Per i credenti, e non solo per loro, è il ricordo e la meditazione di una nascita speciale, miracolosa, all’interno di un fatto storico dopo tutto minore. Un fatto speciale per la figura di chi è nato: il Dio incarnato, secondo la tradizione cristiana; il più grande profeta dopo Muhammad per i musulmani, le polemiche intorno ai quali ci hanno se non altro insegnato qualcosa delle loro tradizioni e del loro credo. Una storia minore per le circostanze specialissime di quella nascita: in una stalla di Betlemme, tra gli animali di una domesticità antica, perché gli accadimenti avevano impedito a quella famiglia in trasferta, lontana dalla sua terra natale, di trovare una sistemazione più accogliente.

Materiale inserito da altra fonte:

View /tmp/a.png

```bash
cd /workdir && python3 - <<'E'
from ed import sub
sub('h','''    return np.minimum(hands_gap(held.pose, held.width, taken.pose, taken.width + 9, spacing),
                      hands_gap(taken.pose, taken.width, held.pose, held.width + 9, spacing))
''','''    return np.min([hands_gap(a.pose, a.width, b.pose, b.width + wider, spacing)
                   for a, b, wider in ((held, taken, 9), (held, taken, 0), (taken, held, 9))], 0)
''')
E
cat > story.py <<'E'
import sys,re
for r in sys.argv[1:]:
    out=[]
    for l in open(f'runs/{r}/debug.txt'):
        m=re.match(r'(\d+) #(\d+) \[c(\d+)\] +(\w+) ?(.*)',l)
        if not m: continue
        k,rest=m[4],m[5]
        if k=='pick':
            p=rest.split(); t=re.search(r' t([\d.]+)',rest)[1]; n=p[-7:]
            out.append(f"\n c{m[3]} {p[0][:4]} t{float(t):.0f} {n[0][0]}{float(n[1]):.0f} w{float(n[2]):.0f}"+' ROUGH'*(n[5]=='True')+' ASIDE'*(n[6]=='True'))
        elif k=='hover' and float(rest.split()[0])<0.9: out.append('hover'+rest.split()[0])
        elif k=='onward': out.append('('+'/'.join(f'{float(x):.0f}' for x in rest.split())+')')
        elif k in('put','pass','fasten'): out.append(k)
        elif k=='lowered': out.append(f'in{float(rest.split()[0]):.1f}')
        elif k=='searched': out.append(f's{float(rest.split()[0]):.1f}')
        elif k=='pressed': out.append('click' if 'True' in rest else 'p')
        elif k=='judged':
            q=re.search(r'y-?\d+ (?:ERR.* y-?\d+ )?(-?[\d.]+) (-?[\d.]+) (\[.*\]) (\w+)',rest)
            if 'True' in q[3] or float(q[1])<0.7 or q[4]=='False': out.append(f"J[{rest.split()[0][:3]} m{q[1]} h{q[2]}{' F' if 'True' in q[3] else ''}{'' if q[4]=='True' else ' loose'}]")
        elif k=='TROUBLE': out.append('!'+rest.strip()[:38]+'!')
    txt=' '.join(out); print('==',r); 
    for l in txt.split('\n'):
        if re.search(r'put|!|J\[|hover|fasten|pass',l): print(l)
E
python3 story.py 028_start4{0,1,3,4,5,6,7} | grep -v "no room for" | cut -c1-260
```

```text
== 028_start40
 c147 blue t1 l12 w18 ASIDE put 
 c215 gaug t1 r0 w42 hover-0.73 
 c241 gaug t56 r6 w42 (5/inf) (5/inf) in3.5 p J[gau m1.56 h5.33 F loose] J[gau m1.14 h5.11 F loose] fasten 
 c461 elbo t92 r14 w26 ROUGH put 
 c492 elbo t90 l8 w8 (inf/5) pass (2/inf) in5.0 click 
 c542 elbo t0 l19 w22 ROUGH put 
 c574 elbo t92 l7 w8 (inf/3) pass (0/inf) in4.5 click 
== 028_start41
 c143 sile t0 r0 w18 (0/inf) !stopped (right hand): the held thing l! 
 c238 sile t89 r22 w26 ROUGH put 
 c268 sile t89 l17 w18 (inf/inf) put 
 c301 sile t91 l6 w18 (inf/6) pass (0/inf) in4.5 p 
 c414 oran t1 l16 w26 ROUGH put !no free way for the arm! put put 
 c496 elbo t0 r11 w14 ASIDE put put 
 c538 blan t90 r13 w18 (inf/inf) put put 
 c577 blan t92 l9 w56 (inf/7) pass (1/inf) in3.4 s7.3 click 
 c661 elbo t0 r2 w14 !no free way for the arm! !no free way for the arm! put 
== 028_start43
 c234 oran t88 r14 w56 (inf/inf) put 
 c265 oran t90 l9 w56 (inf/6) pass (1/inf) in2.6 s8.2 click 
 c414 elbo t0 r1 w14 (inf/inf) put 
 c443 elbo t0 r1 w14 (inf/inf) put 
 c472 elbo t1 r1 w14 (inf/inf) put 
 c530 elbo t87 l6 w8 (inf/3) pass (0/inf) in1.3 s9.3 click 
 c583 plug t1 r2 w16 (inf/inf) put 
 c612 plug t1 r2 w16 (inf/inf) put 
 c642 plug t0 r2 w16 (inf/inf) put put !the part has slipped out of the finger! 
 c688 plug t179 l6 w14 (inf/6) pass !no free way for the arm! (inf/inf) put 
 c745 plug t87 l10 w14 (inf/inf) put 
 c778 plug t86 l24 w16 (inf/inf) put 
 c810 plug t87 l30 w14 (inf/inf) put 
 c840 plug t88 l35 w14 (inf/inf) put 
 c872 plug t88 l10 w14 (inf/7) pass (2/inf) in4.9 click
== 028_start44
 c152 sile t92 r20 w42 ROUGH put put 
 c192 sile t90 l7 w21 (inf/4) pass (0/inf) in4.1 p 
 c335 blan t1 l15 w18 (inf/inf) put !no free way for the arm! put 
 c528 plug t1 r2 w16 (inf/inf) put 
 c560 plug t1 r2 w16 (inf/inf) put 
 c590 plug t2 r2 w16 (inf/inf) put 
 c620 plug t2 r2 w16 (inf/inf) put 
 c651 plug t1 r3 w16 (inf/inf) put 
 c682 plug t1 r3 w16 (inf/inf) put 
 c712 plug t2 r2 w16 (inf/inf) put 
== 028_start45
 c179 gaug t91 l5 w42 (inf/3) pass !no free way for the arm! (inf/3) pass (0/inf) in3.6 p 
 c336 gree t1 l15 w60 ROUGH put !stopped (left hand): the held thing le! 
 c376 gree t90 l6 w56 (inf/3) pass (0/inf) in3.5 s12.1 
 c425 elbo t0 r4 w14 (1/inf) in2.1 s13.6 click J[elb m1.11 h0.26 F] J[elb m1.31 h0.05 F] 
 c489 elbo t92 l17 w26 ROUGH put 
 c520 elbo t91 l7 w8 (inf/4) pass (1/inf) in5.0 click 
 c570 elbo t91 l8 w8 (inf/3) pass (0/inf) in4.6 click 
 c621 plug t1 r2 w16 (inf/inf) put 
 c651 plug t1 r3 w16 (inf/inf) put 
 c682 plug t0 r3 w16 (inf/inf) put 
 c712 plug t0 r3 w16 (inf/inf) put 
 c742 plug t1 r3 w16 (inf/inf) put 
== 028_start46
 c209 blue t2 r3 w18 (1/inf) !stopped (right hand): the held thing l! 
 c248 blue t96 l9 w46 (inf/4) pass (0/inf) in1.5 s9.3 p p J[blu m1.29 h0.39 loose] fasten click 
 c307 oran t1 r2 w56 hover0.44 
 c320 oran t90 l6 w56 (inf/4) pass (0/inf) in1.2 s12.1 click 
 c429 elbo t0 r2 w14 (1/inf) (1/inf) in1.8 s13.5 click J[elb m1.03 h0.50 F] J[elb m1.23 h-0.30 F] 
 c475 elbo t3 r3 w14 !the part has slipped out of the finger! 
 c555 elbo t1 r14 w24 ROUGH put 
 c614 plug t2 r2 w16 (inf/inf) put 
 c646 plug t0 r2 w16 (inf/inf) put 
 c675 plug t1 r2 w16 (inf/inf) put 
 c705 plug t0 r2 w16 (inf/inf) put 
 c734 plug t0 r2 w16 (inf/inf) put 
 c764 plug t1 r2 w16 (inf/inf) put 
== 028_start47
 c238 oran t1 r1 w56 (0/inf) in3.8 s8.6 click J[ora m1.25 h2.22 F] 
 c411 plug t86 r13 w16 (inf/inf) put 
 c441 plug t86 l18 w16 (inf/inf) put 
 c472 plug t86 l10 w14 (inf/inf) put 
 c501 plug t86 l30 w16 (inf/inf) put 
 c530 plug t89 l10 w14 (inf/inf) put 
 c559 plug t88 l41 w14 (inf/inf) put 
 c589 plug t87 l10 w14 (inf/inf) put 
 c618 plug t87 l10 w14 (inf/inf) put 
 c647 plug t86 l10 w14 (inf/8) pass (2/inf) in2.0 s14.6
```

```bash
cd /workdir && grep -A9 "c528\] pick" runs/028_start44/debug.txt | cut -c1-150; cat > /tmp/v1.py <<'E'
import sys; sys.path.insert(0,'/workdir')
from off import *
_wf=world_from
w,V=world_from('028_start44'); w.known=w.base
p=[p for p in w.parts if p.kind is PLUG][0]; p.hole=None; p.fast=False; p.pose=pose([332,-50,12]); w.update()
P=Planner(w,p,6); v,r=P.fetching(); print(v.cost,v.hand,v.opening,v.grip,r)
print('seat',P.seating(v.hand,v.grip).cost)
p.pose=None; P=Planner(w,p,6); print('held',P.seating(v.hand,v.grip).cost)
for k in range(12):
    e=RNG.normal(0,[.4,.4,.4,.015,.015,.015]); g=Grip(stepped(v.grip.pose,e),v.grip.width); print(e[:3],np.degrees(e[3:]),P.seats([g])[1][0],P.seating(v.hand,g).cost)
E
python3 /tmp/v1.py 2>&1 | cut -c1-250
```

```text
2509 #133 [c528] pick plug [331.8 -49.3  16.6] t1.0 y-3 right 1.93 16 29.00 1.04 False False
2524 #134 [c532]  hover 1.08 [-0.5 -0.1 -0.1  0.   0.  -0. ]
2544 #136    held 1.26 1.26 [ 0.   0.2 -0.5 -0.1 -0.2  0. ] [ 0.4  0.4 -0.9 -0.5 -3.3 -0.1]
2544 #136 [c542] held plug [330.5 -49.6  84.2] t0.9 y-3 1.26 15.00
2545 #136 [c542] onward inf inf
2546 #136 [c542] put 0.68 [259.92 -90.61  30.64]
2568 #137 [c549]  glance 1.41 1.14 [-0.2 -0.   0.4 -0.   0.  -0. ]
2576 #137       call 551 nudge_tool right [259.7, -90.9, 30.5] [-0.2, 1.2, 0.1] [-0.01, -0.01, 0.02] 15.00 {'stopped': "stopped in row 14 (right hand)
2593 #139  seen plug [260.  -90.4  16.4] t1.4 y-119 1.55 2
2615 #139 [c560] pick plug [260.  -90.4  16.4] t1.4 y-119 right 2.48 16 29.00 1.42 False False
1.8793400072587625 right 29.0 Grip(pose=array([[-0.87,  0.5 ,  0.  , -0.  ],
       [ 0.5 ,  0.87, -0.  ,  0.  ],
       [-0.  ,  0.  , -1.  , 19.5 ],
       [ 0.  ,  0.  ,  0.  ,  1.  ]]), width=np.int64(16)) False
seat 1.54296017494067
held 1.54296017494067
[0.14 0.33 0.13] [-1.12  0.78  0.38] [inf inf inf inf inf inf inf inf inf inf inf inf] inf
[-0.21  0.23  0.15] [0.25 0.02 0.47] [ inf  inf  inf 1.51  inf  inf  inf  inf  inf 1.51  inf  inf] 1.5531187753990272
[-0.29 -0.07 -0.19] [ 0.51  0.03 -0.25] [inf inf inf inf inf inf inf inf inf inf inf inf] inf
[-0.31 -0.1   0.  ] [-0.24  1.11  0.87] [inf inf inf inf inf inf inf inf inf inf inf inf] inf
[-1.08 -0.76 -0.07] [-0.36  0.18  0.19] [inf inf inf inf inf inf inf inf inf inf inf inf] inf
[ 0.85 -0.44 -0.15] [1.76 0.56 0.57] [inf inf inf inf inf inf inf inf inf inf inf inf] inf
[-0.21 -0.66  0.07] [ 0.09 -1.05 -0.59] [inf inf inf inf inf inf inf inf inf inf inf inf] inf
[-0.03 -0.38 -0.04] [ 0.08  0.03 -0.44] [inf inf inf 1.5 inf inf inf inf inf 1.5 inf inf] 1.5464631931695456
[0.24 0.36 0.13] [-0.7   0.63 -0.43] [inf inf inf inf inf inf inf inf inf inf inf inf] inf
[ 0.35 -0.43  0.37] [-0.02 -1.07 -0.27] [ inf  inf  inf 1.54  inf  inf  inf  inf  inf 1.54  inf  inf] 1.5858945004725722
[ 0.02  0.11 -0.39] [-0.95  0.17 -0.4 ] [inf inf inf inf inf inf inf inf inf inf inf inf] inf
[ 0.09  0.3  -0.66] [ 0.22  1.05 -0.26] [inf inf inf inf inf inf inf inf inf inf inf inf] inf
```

Cercando di evitare il rischio della retorica, sempre in agguato, ci è tuttavia difficile non fare qualche considerazione collegata a questa nascita, a questo presepe e a questo Natale. E’ difficile, in quest’anno così fortemente caratterizzato – nella realtà di chi vive questa condizione e nell’immaginario di chi la osserva sbigottito nelle sue conseguenze a casa propria – dalle vicende legate alla presenza dei profughi, non pensare che la loro condizione non è dissimile, e semmai è più grave e dolorosa, rispetto a quella della Sacra Famiglia. E che lo spirito del presepe, su cui anche dalle nostre parti sono fiorite le polemiche, è quello dell’accoglienza del diverso, non del suo rifiuto: incarnato in una famiglia foresta e senza domicilio, in una sistemazione precaria ma riscaldata almeno dal fiato di un bue e di un asinello, nel riconoscimento della diversità e del suo valore da parte di sapienti venuti da lontano e di razze diverse, i Magi – mentre i pastori, oggi diremmo i ceti meno abbienti, davano una mano nell’accoglienza, per quel che potevano. Così come è proprio impossibile, di fronte alla provocazione inaudita di un bambino che viene al mondo per salvare l’umanità, non pensare ai troppi bambini che, ancora in questi giorni, sono morti affogati nelle acque del Mediterraneo, non salvati da nessuno, almeno nel loro destino terreno. Non è possibile perché l’immagine di Aylan Kurdi riverso su una spiaggia dell’Egeo, e dei molti altri bambini di cui abbiamo visto le tragiche fotografie in questi mesi, è rimasta incisa nel nostro immaginario: ed è stata capace di svolgere un ruolo nel modificare persino le politiche di leader e di stati fino ad allora capaci di ragionare solo con gli egoismi dello stomaco, o abilissimi, come le tre scimmiette di una famosa immagine, nel non vedere, nel non sentire e nel non dire nulla a proposito di un fenomeno tra i più significativi di questo periodo storico. Aylan Kurdi è insomma l’immagine del Gesù bambino di oggi: o, se si vuole, il suo contraltare.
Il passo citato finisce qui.